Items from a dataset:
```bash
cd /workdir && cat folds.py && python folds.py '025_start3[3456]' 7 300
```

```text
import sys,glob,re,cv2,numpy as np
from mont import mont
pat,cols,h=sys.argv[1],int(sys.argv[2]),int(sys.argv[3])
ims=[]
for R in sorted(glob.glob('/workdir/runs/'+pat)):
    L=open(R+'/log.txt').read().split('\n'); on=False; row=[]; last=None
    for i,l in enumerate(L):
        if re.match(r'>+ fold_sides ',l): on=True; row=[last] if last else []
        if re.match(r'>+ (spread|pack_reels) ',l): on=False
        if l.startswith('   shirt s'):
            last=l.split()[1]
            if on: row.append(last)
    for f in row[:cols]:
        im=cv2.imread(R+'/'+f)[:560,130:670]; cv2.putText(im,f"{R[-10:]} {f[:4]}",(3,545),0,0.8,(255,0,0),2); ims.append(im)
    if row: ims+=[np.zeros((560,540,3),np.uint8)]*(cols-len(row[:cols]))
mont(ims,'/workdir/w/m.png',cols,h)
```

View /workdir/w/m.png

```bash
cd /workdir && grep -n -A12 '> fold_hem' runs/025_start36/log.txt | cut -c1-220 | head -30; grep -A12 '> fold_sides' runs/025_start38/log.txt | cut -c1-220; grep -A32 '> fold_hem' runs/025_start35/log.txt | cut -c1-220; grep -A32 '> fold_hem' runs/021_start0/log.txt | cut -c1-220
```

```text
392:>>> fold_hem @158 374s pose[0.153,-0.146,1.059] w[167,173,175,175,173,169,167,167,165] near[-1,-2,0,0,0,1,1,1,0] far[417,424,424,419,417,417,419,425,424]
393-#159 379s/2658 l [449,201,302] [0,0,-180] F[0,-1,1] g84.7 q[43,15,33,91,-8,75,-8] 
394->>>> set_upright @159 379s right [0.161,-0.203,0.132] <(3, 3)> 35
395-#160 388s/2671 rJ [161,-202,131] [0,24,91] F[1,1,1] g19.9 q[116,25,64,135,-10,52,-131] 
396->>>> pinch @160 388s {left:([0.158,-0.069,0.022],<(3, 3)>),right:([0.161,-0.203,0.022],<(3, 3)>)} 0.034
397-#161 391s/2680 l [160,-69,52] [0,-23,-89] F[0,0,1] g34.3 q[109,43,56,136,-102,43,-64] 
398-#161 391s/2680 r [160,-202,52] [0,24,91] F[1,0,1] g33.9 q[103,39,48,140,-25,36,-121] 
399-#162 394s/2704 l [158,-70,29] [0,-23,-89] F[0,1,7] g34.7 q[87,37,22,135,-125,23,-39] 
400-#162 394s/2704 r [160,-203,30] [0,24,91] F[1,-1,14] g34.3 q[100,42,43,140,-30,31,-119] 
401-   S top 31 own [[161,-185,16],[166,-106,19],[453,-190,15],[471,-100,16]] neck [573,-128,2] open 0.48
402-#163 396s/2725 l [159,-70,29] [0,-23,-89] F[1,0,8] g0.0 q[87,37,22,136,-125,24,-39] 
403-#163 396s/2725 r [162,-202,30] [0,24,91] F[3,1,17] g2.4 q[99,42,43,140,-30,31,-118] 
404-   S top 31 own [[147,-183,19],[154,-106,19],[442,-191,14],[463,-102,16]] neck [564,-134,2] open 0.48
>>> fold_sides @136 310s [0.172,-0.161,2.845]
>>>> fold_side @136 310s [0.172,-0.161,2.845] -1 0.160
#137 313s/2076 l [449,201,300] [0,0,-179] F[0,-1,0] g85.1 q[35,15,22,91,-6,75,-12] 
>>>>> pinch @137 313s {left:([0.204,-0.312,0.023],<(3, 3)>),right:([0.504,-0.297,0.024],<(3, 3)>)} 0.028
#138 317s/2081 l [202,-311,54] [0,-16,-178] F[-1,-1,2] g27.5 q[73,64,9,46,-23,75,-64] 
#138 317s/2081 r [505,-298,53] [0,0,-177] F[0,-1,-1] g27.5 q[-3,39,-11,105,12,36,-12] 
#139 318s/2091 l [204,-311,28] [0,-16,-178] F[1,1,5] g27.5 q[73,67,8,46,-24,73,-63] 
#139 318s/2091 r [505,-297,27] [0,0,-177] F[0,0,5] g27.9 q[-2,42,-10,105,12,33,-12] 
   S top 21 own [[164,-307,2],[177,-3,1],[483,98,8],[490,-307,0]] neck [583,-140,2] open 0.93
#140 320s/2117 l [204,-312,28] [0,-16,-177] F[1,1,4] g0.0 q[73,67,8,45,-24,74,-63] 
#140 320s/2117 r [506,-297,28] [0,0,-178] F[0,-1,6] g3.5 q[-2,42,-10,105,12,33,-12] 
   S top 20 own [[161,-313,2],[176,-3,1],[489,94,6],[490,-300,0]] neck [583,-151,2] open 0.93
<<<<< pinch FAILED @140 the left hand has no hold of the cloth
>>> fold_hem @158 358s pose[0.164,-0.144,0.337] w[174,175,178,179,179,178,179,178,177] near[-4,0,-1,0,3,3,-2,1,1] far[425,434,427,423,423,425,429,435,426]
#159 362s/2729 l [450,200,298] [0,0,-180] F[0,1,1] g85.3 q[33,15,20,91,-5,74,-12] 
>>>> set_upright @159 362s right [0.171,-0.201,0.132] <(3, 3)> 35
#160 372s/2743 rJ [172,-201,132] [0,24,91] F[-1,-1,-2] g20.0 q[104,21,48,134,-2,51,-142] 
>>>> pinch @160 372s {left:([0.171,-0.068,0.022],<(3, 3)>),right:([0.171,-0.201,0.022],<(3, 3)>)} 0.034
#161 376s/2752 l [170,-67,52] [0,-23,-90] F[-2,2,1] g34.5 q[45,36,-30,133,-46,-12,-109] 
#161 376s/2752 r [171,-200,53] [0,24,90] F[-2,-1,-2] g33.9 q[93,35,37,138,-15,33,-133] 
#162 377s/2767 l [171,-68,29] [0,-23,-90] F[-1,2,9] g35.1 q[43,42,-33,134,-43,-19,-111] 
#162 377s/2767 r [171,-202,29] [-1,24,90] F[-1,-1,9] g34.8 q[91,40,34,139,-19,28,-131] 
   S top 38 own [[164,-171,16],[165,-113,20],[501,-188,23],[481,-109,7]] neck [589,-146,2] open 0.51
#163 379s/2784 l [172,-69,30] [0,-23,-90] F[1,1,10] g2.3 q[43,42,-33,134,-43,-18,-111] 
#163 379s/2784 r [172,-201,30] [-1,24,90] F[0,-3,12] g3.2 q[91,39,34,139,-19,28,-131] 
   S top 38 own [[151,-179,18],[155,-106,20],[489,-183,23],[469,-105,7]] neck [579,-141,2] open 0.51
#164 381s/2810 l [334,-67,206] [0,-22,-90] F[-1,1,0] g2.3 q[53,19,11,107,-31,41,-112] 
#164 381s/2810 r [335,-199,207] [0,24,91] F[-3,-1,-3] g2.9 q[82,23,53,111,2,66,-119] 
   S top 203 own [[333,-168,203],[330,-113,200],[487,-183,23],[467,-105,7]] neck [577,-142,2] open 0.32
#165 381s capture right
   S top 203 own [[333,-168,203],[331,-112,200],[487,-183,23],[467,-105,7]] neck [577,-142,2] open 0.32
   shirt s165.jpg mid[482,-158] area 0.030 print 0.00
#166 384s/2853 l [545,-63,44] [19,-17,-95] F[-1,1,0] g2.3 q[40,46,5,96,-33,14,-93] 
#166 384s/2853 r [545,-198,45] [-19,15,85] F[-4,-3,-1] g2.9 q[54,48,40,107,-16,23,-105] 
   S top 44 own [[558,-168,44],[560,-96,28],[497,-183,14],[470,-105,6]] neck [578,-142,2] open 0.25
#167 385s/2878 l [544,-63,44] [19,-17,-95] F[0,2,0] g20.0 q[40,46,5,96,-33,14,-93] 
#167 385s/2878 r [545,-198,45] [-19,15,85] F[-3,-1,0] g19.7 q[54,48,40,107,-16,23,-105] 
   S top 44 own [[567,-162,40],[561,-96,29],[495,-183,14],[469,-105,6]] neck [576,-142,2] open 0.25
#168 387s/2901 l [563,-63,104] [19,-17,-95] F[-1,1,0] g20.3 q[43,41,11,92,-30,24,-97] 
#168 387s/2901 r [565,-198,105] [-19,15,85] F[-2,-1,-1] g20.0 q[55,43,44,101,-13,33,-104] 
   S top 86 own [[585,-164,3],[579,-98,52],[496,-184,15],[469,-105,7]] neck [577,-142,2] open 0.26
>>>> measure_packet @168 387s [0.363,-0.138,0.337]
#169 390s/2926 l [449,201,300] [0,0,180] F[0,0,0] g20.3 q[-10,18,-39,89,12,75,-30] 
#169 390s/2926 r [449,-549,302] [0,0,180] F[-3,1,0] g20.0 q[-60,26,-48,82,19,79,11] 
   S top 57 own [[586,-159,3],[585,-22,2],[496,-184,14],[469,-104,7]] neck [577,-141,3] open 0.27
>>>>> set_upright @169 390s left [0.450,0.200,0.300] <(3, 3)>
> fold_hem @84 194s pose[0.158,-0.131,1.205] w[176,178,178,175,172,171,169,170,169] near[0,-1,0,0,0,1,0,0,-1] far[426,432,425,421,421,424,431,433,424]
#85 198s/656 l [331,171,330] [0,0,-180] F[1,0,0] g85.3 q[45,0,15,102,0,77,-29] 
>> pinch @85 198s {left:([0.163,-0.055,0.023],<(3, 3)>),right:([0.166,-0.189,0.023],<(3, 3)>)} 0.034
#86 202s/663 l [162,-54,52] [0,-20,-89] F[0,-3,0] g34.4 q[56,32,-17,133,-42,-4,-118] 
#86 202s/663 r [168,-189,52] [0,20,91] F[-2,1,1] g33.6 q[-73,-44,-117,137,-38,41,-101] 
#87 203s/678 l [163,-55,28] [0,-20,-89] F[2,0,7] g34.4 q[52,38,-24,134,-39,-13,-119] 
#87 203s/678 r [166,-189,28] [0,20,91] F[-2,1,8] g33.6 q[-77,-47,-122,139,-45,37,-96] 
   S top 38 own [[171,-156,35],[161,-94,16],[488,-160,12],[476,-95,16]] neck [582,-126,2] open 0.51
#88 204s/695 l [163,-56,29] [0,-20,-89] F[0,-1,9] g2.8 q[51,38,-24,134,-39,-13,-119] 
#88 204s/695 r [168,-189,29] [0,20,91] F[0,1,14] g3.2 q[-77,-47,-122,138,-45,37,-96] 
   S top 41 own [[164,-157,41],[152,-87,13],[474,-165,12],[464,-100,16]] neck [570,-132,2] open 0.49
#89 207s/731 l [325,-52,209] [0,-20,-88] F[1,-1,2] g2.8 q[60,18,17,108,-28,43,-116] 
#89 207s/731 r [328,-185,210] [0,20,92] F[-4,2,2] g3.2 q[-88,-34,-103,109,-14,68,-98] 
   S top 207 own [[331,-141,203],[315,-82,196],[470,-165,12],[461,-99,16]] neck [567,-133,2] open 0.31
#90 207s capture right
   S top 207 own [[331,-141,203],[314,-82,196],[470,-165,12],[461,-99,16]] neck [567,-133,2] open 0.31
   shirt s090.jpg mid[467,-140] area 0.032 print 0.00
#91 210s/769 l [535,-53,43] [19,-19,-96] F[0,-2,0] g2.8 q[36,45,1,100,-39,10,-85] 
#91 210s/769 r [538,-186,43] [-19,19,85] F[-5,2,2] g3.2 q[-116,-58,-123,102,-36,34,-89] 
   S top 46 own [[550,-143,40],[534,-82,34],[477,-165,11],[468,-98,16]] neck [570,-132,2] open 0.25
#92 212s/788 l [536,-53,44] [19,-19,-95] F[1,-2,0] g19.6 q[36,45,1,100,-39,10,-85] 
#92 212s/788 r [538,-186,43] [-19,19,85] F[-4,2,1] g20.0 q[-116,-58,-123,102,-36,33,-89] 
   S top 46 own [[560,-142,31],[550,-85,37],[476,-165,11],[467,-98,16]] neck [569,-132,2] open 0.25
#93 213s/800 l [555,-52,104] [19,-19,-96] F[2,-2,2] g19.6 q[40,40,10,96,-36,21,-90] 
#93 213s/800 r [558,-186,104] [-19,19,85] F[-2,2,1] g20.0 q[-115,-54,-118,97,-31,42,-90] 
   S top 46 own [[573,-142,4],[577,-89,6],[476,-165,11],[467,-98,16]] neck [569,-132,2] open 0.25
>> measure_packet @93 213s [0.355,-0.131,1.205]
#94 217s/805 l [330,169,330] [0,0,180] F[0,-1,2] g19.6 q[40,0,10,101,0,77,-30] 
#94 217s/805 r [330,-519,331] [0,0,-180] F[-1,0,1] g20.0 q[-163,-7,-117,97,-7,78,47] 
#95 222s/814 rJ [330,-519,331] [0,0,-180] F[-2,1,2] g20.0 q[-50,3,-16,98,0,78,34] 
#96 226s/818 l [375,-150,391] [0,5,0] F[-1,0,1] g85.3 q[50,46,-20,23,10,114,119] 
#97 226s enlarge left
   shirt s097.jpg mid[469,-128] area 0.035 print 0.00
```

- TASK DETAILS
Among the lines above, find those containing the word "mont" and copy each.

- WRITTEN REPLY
from mont import mont
mont(ims,'/workdir/w/m.png',cols,h)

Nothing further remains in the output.